Danach können Einrichtungen, in denen behinderten Menschen Eingliederungshilfe gewährt wird, "betreute Wohnformen" im Sinne des Gesetzes oder jedenfalls "sonst geeignete Orte" sein, wenn durch den Aufenthalt nicht ein Anspruch auf Leistungen der Behandlungspflege gegen den Einrichtungsträger begründet wird. Der Senat hält insoweit an seiner in den Beschlüssen vom 12. November 2009 (L 1 B 202/09 ER KR – Juris, mit zustimmender Anmerkung: Francke in JurisPR-MedizinR 3/2010, Anm. 5) und 11. Januar 2010 (L 1 B 1135/08 ER KR – n.v.) vertretenen Rechtsauffassung fest (ebenso: LSG Berlin-Brandenburg, Beschluss vom 24.02.2010 – L 9 KR 23/10 B ER; LSG Sachsen-Anhalt, Beschluss vom 22.11.2011 - L 10 KR 32/11 B ER; a.A.: LSG Niedersachsen, Urteil vom 23. April 2009 – L 8 SO 1/07; alle Juris).

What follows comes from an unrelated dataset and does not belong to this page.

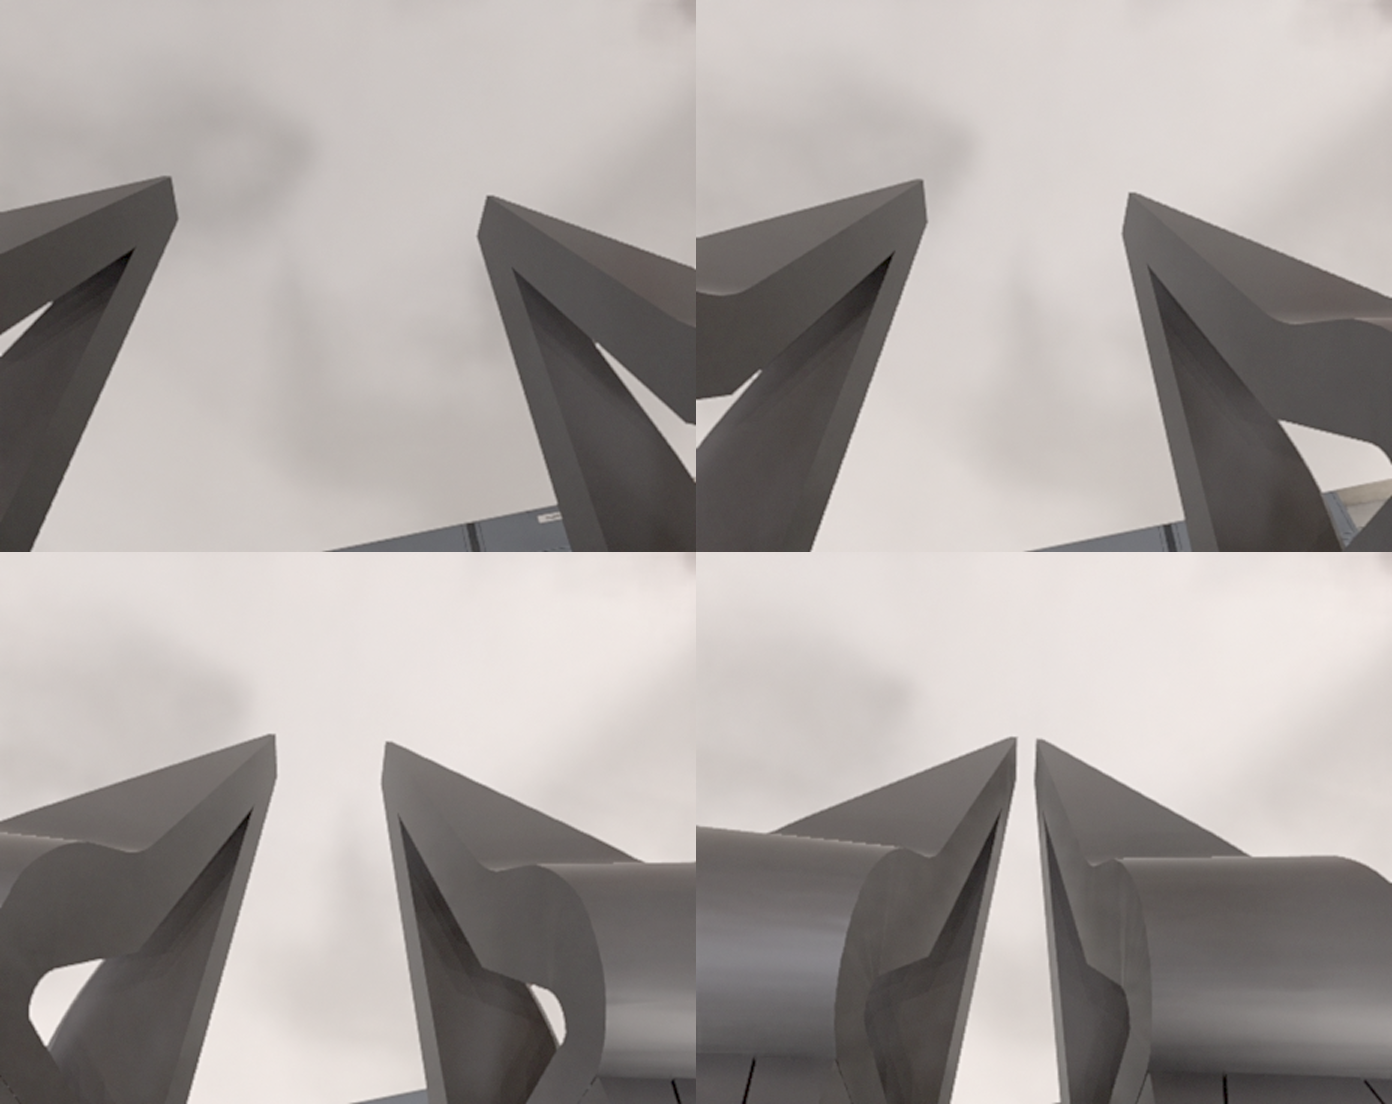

Die Gemeinsamkeiten der stationären Einrichtungen der Behindertenhilfe ohne Anspruch auf Behandlungspflege mit betreuten Wohnformen rechtfertigen es, diese Wohneinrichtungen als geeignete Orte im Sinne von § 37 Abs. 2 Satz 1, 3. Alt. SGB V anzusehen, wenn man sie nicht schon als besondere Ausprägung des betreuten Wohnens versteht. Anderenfalls wäre das Ziel, Lücken zwischen der ambulanten und stationären Versorgung zu schließen, schwer erreichbar, denn auch das betreute Wohnen ist gesetzlich nicht definiert und die Übergänge von einer Wohngemeinschaft mit Betreuungshilfe zu einer stationären Einrichtung der Behindertenhilfe dürften in Abhängigkeit von den jeweiligen Fähigkeiten der Bewohner fließend sein. Die Einrichtungen der Behindertenhilfe können dagegen nicht mit Krankenhäusern, medizinischen Rehabilitationseinrichtungen oder Pflegeheimen gleichgesetzt werden, denn im Gegensatz zu diesen steht bei ihnen nicht die medizinische Behandlung und Pflege, sondern die gesellschaftliche Integration der Bewohner im Vordergrund (§ 53 Abs. 3 SGB XII). Aus diesem Grund sind Behinderteneinrichtungen auch keine Pflegeheime gemäß § 71 Abs. 4 SGB XI.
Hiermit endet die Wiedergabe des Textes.